Gunhawks comic: from Wikipedia |
During my childhood and early teen years
I was an avid comic book reader. One particular fascinating comic book was a Marvel
Western series called Gunhawks. The
main character in the comic was a black gunslinger named Reno Jones along with
his childhood friend Kid Cassidy. Reno is a freed slave who lived a happy life on
the plantation with a kindly master where he and Cassidy grew up as friends.

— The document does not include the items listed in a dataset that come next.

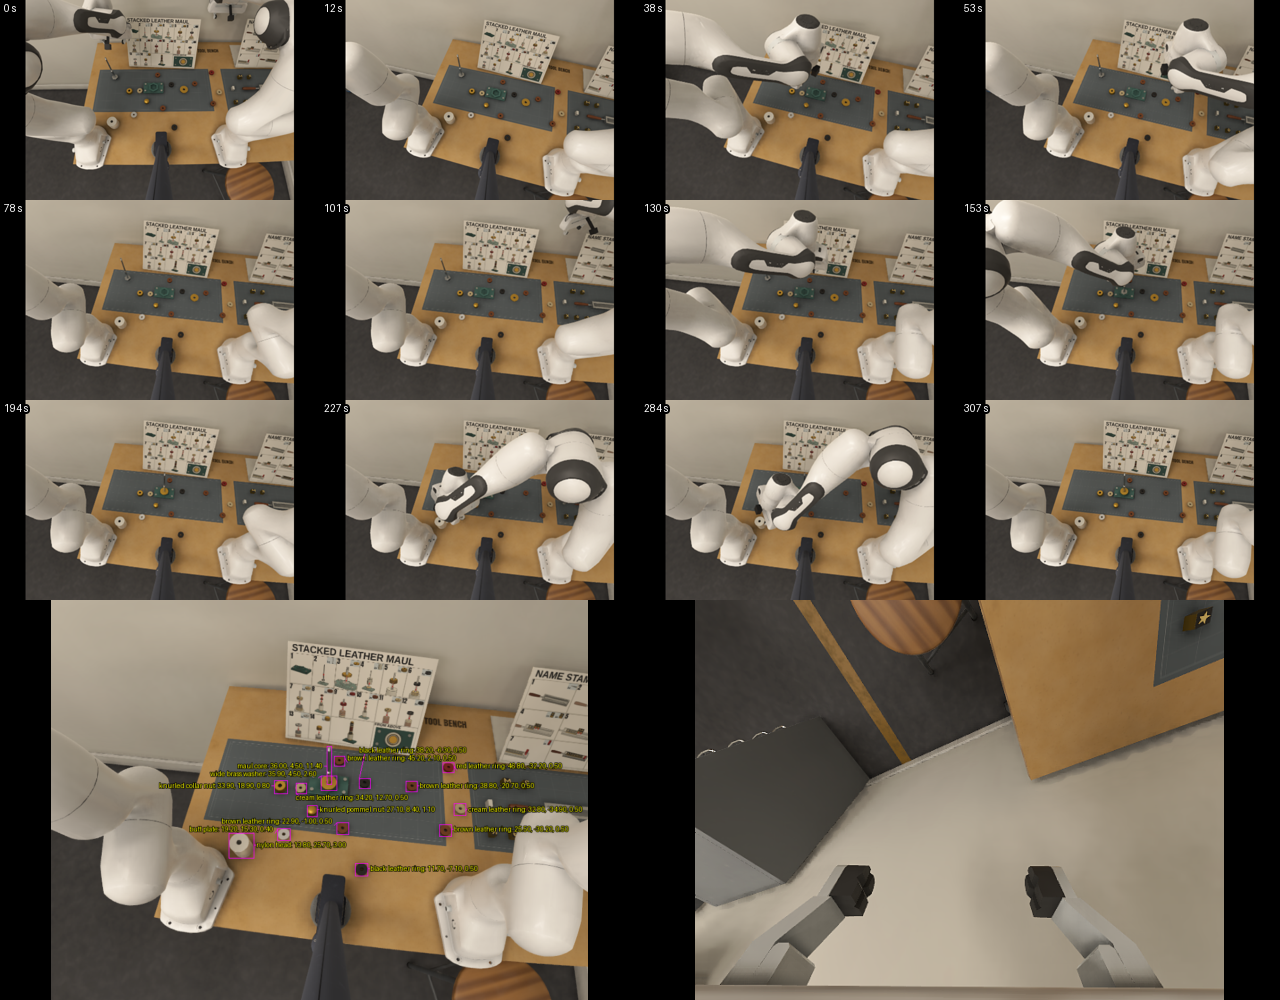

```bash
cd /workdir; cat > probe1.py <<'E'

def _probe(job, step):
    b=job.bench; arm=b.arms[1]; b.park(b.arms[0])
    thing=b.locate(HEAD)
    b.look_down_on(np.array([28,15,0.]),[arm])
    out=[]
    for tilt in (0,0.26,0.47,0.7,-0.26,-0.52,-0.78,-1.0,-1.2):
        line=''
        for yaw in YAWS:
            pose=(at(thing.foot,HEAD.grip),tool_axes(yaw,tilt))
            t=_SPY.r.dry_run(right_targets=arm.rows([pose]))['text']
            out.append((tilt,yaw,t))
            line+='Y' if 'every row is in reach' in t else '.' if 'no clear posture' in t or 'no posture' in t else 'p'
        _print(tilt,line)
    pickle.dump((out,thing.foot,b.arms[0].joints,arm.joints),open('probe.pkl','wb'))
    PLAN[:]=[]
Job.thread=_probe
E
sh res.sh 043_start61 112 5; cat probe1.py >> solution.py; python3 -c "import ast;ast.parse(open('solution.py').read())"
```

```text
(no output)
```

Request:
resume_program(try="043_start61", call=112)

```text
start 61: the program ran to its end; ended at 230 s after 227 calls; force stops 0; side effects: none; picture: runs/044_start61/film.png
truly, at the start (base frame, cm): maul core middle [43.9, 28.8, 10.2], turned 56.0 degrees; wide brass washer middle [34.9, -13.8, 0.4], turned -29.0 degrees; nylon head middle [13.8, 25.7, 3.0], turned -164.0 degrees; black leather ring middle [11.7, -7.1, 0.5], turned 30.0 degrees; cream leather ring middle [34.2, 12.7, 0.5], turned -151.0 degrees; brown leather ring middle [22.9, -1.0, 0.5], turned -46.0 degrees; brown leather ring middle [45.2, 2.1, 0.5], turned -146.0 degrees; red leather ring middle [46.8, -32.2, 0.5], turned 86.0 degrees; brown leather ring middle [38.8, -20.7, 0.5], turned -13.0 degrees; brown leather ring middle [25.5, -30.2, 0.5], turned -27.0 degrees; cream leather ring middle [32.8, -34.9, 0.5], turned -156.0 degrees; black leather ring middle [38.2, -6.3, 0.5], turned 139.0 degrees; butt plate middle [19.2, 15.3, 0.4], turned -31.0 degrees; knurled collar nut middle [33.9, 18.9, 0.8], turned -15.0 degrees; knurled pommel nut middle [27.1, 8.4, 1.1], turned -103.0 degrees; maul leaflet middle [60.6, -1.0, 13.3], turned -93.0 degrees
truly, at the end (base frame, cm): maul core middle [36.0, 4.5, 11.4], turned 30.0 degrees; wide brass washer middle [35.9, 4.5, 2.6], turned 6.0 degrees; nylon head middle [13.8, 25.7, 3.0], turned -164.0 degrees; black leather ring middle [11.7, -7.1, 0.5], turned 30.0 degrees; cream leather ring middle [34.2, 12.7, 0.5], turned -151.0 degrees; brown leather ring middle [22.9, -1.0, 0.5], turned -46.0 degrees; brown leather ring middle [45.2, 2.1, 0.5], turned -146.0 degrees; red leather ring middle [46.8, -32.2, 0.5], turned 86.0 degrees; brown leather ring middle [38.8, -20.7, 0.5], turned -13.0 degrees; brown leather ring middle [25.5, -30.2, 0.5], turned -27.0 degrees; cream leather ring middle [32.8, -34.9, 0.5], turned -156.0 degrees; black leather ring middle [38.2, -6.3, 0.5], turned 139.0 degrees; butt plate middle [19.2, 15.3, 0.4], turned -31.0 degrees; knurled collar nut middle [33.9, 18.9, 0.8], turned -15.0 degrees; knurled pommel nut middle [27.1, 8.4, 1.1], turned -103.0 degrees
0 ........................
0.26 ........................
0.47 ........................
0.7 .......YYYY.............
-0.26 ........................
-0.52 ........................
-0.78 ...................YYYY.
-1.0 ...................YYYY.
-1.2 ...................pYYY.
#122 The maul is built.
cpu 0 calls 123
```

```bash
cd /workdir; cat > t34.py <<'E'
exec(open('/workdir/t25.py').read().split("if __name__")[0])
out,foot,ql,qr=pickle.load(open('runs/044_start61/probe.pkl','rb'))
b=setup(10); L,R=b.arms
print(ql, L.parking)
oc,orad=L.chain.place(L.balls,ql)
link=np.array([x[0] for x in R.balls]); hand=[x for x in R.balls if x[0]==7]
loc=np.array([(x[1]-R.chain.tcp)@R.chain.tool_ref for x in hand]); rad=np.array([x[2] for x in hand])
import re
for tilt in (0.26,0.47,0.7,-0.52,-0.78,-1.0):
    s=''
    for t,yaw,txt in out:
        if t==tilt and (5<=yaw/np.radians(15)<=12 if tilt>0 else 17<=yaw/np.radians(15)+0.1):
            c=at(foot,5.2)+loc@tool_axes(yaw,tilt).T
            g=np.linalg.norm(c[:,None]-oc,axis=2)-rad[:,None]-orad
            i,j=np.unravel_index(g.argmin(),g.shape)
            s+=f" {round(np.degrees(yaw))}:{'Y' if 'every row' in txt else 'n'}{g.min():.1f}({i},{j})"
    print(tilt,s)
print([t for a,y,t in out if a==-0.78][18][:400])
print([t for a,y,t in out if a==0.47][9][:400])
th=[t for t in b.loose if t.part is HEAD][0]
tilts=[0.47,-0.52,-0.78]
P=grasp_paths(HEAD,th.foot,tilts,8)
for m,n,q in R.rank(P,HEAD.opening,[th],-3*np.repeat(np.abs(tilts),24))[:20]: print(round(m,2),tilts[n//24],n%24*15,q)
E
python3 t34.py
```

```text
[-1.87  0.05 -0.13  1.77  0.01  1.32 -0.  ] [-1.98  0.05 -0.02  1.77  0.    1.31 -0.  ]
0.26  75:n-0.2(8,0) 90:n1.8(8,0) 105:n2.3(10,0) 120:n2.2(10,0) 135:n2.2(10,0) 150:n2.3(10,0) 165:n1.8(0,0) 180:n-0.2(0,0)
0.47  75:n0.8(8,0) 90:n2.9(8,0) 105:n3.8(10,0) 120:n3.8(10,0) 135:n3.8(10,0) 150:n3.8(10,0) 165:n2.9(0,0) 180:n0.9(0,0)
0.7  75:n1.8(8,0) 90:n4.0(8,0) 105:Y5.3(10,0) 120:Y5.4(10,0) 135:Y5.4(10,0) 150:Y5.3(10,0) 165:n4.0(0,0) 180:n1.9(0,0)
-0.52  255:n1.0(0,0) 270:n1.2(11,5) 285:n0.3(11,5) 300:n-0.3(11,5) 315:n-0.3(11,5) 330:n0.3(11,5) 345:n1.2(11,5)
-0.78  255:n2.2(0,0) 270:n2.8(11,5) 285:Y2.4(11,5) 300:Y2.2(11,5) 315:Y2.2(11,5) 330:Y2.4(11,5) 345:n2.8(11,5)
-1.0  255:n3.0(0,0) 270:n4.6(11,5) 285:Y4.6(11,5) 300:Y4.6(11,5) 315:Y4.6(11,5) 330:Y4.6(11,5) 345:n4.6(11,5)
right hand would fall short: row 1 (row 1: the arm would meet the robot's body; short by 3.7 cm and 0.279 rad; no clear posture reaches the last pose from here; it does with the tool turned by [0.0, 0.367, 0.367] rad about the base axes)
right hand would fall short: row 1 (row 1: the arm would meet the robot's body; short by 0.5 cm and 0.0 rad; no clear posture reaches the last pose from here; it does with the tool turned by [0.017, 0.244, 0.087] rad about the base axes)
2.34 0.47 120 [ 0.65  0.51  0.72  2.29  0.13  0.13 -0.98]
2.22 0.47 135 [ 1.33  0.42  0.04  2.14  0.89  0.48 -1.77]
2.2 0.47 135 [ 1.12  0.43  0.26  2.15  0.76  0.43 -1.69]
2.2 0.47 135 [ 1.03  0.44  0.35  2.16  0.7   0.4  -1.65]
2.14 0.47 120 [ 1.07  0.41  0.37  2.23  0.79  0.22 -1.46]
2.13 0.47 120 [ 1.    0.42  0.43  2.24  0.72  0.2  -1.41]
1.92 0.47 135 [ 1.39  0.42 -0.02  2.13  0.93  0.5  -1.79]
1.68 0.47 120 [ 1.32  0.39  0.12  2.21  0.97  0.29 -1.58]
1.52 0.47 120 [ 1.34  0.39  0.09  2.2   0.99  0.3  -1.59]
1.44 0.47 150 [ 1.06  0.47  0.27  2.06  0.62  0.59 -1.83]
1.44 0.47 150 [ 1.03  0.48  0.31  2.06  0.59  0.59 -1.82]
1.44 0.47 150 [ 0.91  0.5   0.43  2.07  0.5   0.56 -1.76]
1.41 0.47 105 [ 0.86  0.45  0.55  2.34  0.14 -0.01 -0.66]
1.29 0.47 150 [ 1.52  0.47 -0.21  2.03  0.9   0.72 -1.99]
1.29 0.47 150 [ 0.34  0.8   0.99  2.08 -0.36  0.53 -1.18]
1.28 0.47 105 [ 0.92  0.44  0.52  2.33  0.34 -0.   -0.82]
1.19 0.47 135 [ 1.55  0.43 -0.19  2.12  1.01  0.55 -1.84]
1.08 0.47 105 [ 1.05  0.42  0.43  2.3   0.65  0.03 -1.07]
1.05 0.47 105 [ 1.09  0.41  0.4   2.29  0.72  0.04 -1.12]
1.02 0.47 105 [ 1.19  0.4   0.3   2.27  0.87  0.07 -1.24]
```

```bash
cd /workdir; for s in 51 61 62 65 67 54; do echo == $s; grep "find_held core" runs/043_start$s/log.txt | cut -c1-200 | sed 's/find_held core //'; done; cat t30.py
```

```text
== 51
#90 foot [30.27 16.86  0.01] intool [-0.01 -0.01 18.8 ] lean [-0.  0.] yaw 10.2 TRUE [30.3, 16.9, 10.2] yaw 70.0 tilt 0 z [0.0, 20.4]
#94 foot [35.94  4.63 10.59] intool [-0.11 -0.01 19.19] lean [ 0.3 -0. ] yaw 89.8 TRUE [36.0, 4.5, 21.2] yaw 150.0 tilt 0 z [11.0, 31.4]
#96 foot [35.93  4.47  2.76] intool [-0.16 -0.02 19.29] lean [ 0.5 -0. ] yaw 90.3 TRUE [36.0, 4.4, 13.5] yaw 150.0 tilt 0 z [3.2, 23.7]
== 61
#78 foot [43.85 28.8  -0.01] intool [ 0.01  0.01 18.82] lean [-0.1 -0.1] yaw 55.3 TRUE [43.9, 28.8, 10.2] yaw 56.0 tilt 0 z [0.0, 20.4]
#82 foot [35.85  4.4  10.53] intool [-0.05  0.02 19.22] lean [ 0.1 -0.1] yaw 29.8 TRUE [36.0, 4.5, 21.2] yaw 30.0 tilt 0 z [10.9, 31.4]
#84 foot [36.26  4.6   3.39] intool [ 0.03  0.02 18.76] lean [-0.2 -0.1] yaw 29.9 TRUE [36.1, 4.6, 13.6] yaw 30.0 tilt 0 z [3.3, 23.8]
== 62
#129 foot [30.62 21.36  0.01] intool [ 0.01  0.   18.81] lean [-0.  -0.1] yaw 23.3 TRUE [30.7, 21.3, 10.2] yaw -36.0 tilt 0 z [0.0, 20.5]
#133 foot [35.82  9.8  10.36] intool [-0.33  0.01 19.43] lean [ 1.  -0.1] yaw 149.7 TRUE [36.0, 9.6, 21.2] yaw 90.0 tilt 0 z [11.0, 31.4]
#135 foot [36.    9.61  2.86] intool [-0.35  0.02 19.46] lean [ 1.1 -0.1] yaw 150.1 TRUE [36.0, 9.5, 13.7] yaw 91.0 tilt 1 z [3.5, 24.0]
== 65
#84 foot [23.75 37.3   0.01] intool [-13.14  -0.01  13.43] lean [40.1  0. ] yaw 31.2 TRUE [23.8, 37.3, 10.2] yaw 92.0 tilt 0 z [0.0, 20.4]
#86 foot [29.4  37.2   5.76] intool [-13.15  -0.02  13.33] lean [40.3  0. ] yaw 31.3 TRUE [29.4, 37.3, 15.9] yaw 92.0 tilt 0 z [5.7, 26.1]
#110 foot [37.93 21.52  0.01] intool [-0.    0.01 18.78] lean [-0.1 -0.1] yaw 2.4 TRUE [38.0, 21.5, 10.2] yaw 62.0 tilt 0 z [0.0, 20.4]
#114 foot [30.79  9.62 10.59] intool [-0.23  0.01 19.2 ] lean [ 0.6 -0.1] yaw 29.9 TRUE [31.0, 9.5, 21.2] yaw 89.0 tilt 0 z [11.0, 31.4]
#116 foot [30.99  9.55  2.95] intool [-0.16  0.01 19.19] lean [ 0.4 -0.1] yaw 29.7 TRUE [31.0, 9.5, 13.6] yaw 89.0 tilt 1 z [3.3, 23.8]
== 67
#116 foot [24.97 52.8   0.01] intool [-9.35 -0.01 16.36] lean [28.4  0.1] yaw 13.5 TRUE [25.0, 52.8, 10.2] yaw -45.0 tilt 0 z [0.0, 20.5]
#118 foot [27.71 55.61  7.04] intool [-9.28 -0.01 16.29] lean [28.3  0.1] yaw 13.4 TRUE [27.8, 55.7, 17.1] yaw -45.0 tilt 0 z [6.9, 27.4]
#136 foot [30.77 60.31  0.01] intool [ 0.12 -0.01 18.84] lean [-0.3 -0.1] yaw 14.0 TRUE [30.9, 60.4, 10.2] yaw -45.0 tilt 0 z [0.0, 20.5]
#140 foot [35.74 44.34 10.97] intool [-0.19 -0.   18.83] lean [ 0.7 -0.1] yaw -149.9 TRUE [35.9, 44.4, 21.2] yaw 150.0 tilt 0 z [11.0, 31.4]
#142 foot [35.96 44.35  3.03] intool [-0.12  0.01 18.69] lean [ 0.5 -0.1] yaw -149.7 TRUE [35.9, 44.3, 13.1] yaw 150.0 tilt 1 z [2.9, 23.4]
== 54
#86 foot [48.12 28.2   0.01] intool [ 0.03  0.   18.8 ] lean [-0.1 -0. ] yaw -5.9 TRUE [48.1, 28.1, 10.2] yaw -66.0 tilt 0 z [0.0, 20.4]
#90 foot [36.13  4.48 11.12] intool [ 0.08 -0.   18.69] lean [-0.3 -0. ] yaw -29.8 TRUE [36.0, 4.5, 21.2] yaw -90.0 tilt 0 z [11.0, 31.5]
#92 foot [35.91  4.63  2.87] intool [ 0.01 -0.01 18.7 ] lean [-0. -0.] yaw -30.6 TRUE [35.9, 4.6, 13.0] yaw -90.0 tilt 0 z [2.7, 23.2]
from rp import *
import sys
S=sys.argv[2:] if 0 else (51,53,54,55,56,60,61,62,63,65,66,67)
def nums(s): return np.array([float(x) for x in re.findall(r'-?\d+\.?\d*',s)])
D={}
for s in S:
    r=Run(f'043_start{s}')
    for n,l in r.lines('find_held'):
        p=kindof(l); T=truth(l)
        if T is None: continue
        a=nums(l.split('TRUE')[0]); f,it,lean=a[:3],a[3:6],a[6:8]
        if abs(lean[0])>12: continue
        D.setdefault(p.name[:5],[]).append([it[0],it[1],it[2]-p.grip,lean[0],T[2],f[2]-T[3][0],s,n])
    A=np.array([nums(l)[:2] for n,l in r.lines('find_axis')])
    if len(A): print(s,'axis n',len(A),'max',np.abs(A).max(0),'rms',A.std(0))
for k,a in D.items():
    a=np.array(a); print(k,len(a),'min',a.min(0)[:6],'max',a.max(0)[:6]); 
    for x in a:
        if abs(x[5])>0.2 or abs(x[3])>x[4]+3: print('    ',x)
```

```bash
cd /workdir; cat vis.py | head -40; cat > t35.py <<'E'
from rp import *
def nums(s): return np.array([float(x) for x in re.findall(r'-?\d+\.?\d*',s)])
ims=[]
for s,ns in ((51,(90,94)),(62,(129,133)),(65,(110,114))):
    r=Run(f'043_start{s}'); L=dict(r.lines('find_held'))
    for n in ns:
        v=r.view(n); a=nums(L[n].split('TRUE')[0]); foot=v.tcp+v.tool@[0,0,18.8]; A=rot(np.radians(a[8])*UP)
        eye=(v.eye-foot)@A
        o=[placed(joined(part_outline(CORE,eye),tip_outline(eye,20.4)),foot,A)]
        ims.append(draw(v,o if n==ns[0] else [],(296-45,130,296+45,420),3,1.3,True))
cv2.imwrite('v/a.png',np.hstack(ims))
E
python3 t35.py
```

But the Union Army attacked his home and the girl he loved. Rachel Brown became a captive of the Yankees and in response Reno joined the Confederate
army. At the end of the war, Reno and Kid Cassidy roamed the west on a quest to
find Reno’s lover Rachel. The publication of the Gunhawks comic was in the early Seventies but the Gunhawks was an example of a series of
stories that began after the success of the Civil Rights Movement which claimed
that the Confederate army had thousands of free blacks and slaves that fought
alongside white Rebel soldiers.
Today the proposition that the Confederate army included thousands of black rebels
soldiers remains a belief found in websites, Facebook groups, and even museum
exhibits. The increasing reach of the internet, amateur historical research,
and the desire to validate history for political and cultural purposes has only
led to the spread of claims that blacks participated in large numbers in the
Confederate forces. Heritage groups such as the Sons of Confederate Veterans
use the narrative of black Confederates as a vindication of their ancestors as
well as a tool to set them apart from white extremist groups. Kevin Levin in
his book, Searching for Black
Confederates: The Civil War’s Most Persistent Myth draws on primary source
documentation to annihilate the legend of black Confederates although he still
maintains that the labor of slaves became an essential element of the Confederate
ear effort. As soldiers marched to war, many brought body servants and other
slaves who served the army in a wide range of roles including cooking,
foraging, cleaning, and manual labor indispensable for a functioning army.
Actual
Confederates would consider the identification of camp slaves with Confederate
soldiers puzzling. In fact the idea put forth by many present Neo-Confederate that
the Confederate Army consisted of entire regiments of black soldiers is
contradicted by the fact that the Confederacy forbid the participation of black
soldiers in the army. Some point to the existence of the black Louisiana Native
Guard as an example of a Confederate regiment within the Confederacy but their
usefulness to the defense of New Orleans proved limited as the state militia
limited membership to “free white males capable of bearing arms,” and many of
the Native Guard became members of General Butler’s U.S. Corps d’ Afrique.(45) In spite of the fact that free blacks
volunteered service the response of the southern Government was a denial of any
role in combat for all blacks. In response to reports in Northern newspapers
that the Confederacy recruited blacks to serve, John B. Jones of the
Confederate War Department responded in his diary saying, “This is utterly
untrue. We have no armed slaves to fight for us, nor do we fear a servile
insurrection.” Much of Jones’ insistence was a response to the Emancipation
Proclamation and the Union policy of arming blacks, which he viewed as an attempt
to instigate a slave rebellion. (46) Viewing slavery and white supremacy as a
bedrock principle of Southern society and culture the very idea of arming
blacks undercut the reason for an independent South.
One of
the few lone voices calling for arming slaves was the Irish Confederate
general, Patrick Cleburne. By 1864, Cleburne believed that the reserves of
available white soldiers was exhausted and promoted the idea of offering
freedom to slaves who fought with the South. He also believed that the
participation of black soldiers in the army would, “strip the enemy of foreign
sympathy and assistance.” (58) But
Cleburne’s suggestion faced instant rejection as Joseph E. Johnson refused to
forward Cleburne’s proposal. It was not until January 1865 that faced with
defeat would Southern politicians consider the idea of a regiment of blacks.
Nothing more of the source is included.